Brian Martin

Personal information
- Date of birth: 24 February 1963 (age 63)
- Place of birth: Bellshill, Scotland
- Position: Defender

Youth career
- Plains BC

Senior career*
- Years: Team / Apps / (Gls)
- 1980–1981: Albion Rovers / 10 / (0)
- 1981: Stenhousemuir / 6 / (0)
- 1981–1985: Shotts Bon Accord
- 1985–1987: Falkirk / 59 / (0)
- 1987–1988: Hamilton Academical / 30 / (0)
- 1988–1991: St Mirren / 129 / (9)
- 1991–1998: Motherwell / 237 / (10)
- 1998: Stirling Albion / 45 / (1)
- 1999–2000: Partick Thistle / 16 / (0)
- 2000–2001: Lanark United
- 2001–2002: Stonehouse Violet
- 2002–2003: Shotts Bon Accord
- 2003–2005: Cambuslang Rangers
- Total:  / 532 / (20)

International career
- 1995–1996: Scotland B / 3 / (0)
- 1995: Scotland / 2 / (0)

= Brian Martin (footballer, born 1963) =

Scottish footballer (born 1963)

Brian Martin (born 24 February 1963) is a Scottish former footballer who played as a central defender, best known for his seven-year spell at Motherwell.

==Club career==
Martin began his career in the Scottish lower leagues with Albion Rovers and Stenhousemuir. He then dropped back into the Junior grade with Shotts Bon Accord for three years before joining second-tier Falkirk in 1985. In his first season with the Bairns the club achieved promotion to the top division, and maintained their status in the second.

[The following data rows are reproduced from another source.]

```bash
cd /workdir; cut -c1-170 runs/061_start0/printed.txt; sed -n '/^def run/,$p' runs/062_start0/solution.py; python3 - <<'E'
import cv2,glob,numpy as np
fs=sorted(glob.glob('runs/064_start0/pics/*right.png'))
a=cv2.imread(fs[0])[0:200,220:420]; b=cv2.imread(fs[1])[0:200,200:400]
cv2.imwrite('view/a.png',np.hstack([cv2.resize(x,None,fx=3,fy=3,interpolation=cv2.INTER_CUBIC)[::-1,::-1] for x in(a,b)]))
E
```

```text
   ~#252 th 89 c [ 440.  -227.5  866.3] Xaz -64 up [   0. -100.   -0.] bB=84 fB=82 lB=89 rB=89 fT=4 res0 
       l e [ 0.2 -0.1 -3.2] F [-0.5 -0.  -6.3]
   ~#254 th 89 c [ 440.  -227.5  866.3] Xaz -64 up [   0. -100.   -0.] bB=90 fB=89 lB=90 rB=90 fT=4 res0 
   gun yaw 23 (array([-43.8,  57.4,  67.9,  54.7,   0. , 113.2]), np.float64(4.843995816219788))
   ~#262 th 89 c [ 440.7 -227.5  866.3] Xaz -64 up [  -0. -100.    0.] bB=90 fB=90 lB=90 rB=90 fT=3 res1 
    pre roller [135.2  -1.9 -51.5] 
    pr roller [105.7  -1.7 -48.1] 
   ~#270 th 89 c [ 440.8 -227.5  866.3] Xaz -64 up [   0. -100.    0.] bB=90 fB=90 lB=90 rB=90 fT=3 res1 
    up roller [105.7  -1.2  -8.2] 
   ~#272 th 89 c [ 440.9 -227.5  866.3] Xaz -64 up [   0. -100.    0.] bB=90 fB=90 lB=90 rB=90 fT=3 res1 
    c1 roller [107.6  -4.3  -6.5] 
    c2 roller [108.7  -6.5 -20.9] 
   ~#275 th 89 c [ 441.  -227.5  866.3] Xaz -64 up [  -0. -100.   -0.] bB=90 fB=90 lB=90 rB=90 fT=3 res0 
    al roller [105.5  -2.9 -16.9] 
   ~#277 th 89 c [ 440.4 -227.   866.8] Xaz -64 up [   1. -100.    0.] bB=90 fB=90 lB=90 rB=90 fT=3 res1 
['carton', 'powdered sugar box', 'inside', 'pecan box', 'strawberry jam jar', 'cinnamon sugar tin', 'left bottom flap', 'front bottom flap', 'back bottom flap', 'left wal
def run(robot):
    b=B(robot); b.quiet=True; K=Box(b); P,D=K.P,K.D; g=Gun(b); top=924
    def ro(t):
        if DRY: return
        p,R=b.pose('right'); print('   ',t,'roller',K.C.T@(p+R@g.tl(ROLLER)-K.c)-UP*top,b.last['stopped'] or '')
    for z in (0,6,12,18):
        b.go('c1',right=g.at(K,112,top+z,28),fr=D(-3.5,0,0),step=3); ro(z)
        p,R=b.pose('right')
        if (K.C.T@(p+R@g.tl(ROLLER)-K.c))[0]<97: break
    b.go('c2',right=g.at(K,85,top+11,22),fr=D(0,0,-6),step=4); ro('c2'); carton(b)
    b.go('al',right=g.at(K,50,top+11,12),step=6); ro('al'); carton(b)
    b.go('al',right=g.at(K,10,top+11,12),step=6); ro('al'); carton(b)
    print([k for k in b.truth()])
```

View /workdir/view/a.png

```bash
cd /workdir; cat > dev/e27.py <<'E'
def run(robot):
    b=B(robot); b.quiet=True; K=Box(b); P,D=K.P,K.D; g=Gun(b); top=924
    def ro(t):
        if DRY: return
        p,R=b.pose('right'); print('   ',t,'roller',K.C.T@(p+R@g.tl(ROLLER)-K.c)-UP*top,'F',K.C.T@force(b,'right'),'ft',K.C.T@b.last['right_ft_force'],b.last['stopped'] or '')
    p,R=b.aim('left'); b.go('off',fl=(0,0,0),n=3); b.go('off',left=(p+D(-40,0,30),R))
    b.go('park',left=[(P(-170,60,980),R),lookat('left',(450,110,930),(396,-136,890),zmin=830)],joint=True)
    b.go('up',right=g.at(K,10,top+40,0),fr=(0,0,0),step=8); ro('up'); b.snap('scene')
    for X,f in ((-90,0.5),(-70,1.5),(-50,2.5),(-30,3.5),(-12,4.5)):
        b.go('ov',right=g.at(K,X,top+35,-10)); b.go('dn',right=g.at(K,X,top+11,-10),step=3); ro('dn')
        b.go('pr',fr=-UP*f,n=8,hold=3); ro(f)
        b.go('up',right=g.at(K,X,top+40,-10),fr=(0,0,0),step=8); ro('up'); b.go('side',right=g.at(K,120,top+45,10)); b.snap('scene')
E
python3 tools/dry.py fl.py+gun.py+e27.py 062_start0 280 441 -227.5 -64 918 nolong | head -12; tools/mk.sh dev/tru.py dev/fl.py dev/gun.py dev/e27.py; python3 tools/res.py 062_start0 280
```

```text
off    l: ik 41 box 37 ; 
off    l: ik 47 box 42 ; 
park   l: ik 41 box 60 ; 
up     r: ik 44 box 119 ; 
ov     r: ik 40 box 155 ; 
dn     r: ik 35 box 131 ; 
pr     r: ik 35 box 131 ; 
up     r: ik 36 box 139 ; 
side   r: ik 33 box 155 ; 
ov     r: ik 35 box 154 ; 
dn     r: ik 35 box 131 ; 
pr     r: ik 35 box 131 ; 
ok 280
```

In 1987 Martin moved to Hamilton Academical, and in his single campaign there he again helped the Accies win promotion, this time as champions. By then he had already moved on to St Mirren, where he stayed for three seasons in the Scottish Premier Division before being signed by fellow top-level club Motherwell in November 1991 for £175,000. He made 237 appearances for Motherwell between 1991 and 1998, and was part of the side which finished league runners-up in 1995. He was named in SPFA Team of the Year for 1994.

Martin left Motherwell in 1998 and had spells with Stirling Albion and Partick Thistle before retiring from the professional leagues in 2000, aged 37. He returned to local Junior football, appearing for Lanark United, Stonehouse Violet, Shotts - two decades after his first spell there, and Cambuslang Rangers, also playing the occasional game for the 'Motherwell Legends' team.

==International career==
While playing for Motherwell, Martin earned two caps for the Scotland national team (making his debut aged 32) in the 1995 Kirin Cup matches against Ecuador and Japan alongside clubmates Rab McKinnon and Paul Lambert. He also represented the B side on three occasions in the same era.